VG: They really do get the LEGO humor that we try to add to the game, and if anything they only ever add stuff to our game to make it more, so the fans will enjoy it more. It's more accurate than it ever is.

 

The Benefits of QA Testing With The Target Audience

WE: We have kids play the new puzzle, so I can see how the puzzle works with a three year old. Basically it’s almost on a daily basis. We have focus testing with our actual targeted audience. It’s free testing for us. But it’s a really nice way, because we always know that the puzzles are never too complicated. We’re getting it straight, and we’re getting it right off the bat.

VG: We always find they find the best bugs. Children will never do anything like as a designer, as well. You’ll think, “OK, this is set up like this, and they’ll go bang, bang, bang.” They never do it in the exact order you want them too. And they’re always exploring and always running around.

WE: They see so much stuff that you don’t from a child’s perspective. For example, if I was going to play with my child, they ask, “Why can’t this do this? This should do something, why doesn’t this do anything?” We don’t think of things like that. And that allows us to go, “OK, maybe it should, actually” and we can put it in.
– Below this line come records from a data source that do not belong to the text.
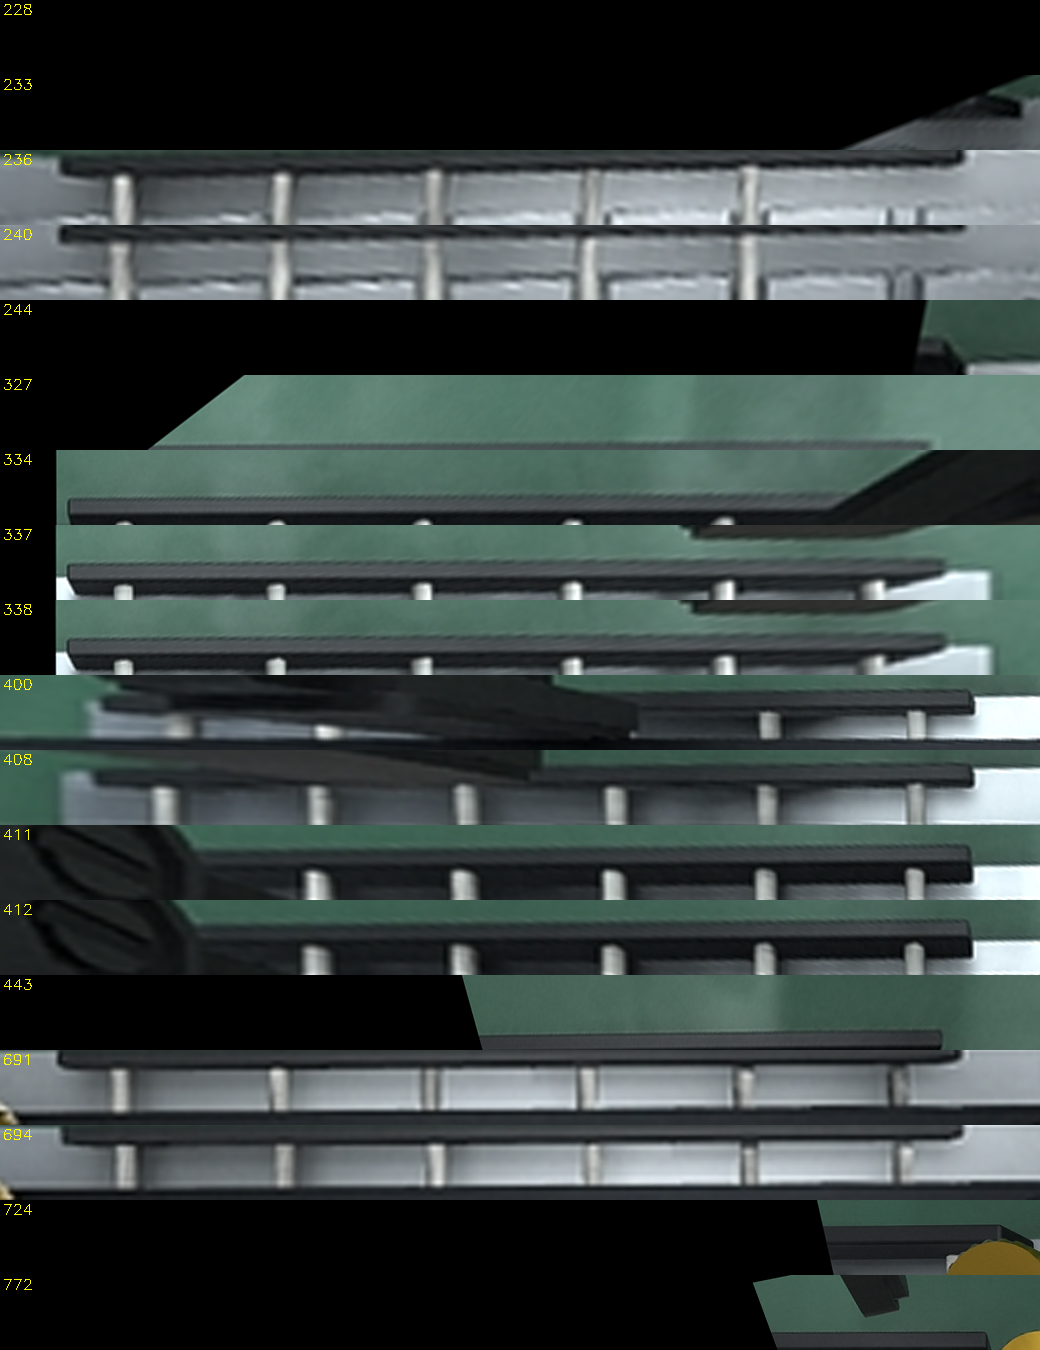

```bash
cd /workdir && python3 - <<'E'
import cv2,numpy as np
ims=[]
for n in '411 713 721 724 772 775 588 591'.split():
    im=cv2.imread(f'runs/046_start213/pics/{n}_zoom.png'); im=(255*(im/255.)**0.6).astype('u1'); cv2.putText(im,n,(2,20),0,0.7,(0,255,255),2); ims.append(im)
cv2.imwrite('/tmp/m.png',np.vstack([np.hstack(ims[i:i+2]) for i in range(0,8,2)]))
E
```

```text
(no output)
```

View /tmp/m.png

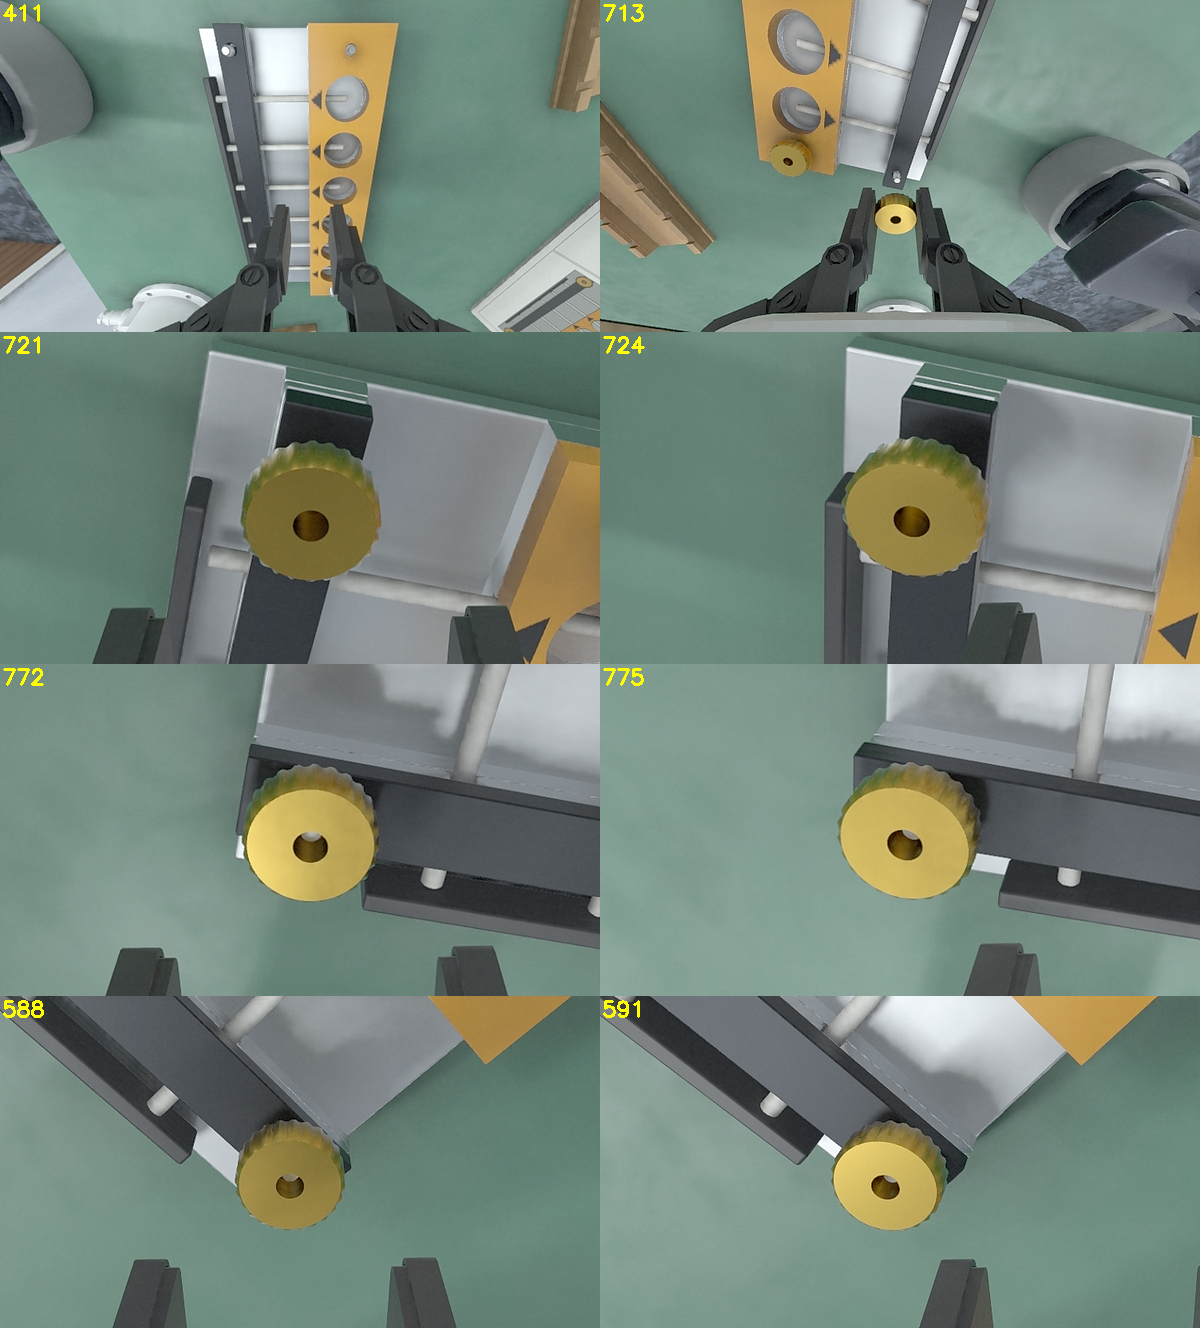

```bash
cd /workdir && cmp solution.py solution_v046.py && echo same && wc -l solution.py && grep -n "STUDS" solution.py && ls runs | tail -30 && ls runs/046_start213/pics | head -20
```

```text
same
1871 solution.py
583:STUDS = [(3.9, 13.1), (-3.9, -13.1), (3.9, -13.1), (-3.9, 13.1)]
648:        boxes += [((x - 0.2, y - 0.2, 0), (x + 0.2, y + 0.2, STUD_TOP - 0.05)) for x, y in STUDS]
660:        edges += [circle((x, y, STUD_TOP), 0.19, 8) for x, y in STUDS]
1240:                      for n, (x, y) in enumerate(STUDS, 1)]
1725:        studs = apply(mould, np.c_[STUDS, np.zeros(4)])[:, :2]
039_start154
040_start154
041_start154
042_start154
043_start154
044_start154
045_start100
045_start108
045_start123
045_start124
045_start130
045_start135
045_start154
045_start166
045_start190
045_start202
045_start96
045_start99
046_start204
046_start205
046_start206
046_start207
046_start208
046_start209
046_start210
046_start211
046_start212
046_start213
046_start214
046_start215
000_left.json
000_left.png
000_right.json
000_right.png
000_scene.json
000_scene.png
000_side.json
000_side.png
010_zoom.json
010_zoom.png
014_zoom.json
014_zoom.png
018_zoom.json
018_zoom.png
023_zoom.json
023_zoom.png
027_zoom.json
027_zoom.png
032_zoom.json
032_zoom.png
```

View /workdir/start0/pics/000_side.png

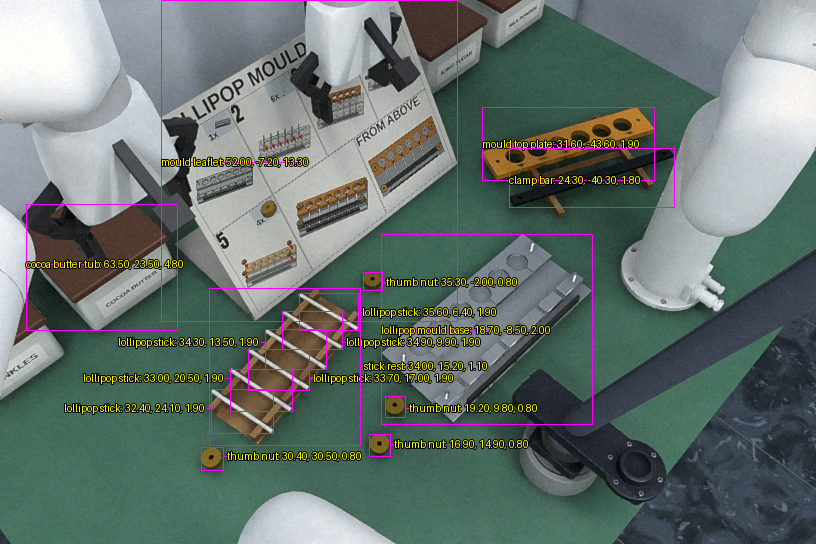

That’s the reason why the LEGO games work so well, because thanks to our children who we bring in, it’s always targeted perfectly towards who we’re actually doing our games for. We’re not making these games for ourselves, obviously. It would be hard to make games for kids as adults. And basically, we have our children make our games. And it’s really important to us obviously, that the games that we make, that’s how it works.

Did you find that any of the puzzles were too complicated for them?

WE: They do struggle sometimes. But again, that’s all part of the process. If anything is initially a bit too complicated, then it is obviously by the final version, we don’t find that they struggle too much.

VG: Also, another great feature of the drop in, drop out co-op, is if a child is playing alone and they do get stuck, they can ask for help. They’re not taking the controller off the child; they alleviate the problem together. And then from then on, the child will know what to do. And then the parent can just drop out and leave them to do the next one.

WEil: And like I said, because it’s always humor-based, it’s suitable for almost any age. Because there’s obviously nothing bad, apart from many things being blown up and stuff like that apparently. But it’s a comical kind of thing.

VG: One of the scariest things in Harry Potter is the Dementors. But obviously mini figure Dementors are almost comical to look at. And in the film as they’re portrayed they are scary. But in the game they’re just LEGO, so it’s a great thing for the kids to see. It’s just not as scary as some of the films.